The story also says retailers are looking at RFID’s potential role in thwarting thieves. It mentions the possibility of using smart shelves with built-in RFID readers and antennas to detect when several items have been removed, indicating a possible theft in progress. The system could alert security guards to watch the person who lifted the items to make sure he or she pays. This could work better than electronic article surveillance systems, which don’t alert security until someone has passed a portal at the door—when it’s often too late.
The BusinessWeek story also mentions Gatekeeper Systems‘ Purchek product, which it describes as RFID—even though it’s not. The system uses a transmitter that emits very-low-frequency (below 9 kHz) RF signals to a digital circuitry board in the shopping-cart wheel. The wheel translates the coded signal and, depending on the specific signal received, triggers a motor inside the wheel either to engage or disengage an internal brake. If someone is leaving the store without paying, the cart locks up.

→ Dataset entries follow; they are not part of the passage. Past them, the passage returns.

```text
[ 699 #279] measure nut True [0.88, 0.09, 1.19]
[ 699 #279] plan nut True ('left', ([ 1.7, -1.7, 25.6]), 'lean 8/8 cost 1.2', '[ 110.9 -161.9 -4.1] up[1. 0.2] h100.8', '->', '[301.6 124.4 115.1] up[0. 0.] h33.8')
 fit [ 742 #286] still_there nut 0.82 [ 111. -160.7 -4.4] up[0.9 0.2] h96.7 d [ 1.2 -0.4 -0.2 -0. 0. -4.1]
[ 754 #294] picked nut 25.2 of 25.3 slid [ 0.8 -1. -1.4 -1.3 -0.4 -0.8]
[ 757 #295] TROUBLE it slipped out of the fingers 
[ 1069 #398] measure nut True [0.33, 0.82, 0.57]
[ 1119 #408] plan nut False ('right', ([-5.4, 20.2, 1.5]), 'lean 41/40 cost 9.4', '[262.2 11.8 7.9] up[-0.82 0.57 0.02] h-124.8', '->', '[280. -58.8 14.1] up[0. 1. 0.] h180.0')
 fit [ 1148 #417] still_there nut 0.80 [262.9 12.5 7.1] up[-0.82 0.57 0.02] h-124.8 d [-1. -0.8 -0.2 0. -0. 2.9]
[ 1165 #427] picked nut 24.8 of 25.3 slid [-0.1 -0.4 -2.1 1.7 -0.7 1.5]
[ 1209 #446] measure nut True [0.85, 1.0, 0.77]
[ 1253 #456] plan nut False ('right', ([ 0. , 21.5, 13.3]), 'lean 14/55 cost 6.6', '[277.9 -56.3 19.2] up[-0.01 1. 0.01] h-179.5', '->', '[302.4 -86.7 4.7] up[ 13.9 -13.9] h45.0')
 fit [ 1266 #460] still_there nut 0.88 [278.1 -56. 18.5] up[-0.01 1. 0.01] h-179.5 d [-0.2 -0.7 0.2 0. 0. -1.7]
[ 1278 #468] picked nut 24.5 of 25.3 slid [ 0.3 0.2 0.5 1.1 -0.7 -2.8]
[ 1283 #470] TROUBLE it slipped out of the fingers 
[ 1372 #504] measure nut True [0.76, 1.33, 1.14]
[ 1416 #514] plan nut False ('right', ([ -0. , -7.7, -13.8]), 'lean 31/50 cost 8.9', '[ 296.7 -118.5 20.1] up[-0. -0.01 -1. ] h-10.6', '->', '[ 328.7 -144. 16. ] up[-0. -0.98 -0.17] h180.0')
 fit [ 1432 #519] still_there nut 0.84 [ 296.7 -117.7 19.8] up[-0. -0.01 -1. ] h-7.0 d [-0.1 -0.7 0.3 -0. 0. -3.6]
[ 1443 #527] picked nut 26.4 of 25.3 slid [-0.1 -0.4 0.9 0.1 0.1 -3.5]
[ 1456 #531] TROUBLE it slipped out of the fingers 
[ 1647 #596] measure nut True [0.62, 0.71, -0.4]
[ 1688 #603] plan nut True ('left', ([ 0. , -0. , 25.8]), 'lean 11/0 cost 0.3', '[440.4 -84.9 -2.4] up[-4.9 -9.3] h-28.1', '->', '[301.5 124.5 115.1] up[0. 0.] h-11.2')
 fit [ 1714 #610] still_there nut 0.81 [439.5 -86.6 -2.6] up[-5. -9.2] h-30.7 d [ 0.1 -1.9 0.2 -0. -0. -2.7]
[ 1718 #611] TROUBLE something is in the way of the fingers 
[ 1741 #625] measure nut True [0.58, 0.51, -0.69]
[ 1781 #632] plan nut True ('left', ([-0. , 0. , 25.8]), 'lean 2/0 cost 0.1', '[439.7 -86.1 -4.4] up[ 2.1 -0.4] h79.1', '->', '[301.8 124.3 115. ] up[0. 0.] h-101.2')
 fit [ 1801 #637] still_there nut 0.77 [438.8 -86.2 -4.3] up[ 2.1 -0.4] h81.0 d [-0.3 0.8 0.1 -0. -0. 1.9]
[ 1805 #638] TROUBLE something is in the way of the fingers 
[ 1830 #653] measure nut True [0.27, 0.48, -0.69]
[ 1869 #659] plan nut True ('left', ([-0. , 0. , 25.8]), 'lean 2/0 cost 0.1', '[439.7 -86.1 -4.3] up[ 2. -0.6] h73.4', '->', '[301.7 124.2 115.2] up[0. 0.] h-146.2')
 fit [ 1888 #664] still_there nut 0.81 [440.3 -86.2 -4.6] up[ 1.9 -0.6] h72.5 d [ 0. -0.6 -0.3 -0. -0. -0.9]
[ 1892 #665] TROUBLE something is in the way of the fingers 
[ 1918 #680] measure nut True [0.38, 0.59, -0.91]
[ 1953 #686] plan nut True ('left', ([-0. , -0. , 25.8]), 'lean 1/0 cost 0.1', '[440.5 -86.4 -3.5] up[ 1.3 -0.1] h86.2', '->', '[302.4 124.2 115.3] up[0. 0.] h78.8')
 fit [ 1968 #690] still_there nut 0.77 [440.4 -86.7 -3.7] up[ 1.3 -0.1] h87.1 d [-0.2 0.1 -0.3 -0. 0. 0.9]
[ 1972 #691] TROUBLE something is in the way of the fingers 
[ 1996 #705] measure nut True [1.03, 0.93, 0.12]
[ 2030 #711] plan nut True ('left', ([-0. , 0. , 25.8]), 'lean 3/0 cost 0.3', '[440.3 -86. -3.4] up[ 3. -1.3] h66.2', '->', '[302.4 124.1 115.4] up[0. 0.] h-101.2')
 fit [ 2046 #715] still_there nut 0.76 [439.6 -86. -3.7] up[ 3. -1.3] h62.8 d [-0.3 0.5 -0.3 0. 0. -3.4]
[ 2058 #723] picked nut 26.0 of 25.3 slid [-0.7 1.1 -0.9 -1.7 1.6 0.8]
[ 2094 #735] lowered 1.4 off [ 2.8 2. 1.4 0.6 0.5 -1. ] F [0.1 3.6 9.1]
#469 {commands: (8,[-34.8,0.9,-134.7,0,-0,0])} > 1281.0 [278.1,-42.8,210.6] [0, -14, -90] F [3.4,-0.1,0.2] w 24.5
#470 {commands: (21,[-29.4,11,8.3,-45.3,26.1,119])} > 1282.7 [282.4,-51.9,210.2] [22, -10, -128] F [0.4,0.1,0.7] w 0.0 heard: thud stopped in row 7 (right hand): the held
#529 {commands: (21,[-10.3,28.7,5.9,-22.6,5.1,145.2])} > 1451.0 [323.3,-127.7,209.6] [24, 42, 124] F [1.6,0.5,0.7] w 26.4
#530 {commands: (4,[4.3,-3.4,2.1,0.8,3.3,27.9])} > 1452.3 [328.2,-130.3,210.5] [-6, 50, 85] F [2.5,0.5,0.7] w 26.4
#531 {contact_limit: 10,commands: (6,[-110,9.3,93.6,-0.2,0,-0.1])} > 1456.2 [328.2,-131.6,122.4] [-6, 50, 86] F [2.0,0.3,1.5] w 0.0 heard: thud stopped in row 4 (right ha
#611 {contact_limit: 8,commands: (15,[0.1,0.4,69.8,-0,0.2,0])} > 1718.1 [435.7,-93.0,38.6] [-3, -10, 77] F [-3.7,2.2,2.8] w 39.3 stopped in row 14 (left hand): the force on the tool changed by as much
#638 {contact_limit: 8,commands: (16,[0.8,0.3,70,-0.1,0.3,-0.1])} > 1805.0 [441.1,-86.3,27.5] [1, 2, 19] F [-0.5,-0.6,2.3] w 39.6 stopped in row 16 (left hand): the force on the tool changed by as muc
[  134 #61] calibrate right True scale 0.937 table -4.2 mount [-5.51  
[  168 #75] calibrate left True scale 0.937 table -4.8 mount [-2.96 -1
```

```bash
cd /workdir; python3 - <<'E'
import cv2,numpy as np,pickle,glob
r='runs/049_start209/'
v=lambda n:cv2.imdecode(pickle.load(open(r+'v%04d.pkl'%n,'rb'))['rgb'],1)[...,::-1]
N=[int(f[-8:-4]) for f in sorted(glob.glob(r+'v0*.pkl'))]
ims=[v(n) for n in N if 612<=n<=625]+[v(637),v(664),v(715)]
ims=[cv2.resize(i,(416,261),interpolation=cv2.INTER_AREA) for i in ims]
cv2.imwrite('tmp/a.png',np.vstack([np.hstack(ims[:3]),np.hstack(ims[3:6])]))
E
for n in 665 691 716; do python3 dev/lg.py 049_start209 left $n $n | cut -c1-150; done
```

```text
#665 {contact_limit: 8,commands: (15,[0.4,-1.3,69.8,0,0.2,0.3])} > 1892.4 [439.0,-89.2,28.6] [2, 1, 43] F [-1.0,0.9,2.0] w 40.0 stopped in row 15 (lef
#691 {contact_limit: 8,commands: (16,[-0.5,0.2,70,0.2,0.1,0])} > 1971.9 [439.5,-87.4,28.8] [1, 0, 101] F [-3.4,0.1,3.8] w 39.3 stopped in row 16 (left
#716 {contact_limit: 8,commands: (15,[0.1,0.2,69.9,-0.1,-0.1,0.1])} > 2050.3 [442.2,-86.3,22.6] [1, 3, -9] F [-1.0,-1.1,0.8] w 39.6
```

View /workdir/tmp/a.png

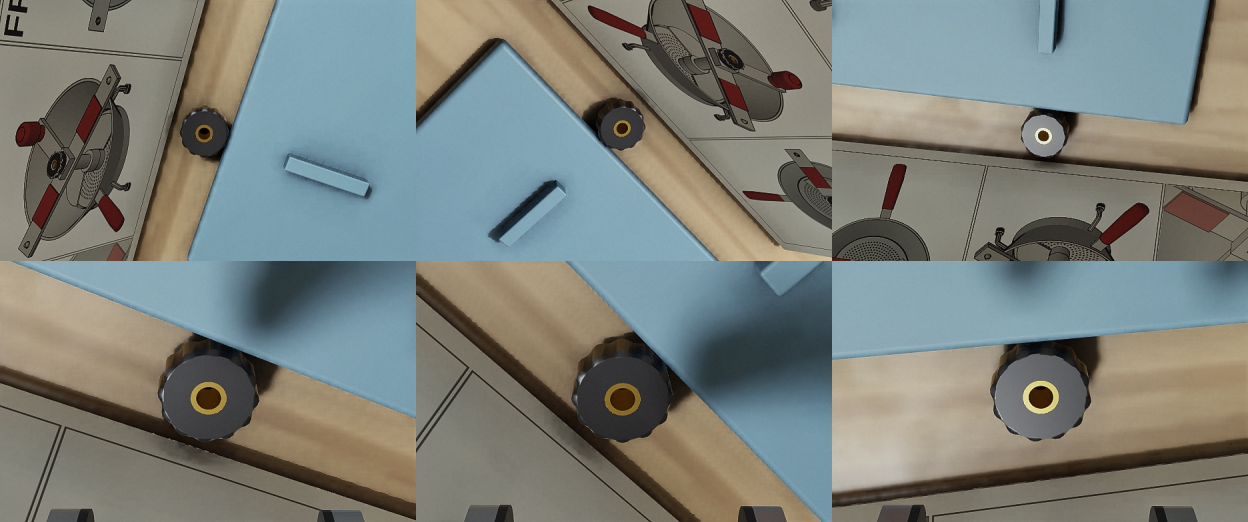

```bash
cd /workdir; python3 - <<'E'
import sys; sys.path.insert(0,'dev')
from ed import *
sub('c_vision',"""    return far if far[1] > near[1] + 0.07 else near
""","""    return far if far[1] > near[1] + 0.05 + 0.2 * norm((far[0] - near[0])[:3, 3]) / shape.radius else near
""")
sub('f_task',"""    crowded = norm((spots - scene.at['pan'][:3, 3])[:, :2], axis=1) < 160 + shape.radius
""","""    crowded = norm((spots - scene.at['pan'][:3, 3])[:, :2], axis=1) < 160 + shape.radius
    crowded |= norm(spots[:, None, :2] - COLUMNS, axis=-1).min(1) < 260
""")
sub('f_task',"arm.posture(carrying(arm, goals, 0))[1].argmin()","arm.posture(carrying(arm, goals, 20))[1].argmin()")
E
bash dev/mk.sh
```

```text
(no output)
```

This system is not RFID because the receiver in the shopping-cart wheel does not have a unique identifier. There is no transponder and no exchange of data.
It’s not a given that RFID will ever be used in theft-prevention systems in stores, but even if it’s not, it will be in stores for inventory control and other purposes. So RFID will continue to be a technology privacy advocates will be watching. That’s understandable. But what the BusinessWeek story clearly shows is that the privacy issue—and any legislation to protect privacy—must not be tied to any one type of technology. Rather, it must focus on the rights of consumers to privacy, and the rights of businesses to protect themselves from being robbed while doing business in the most cost-efficient way.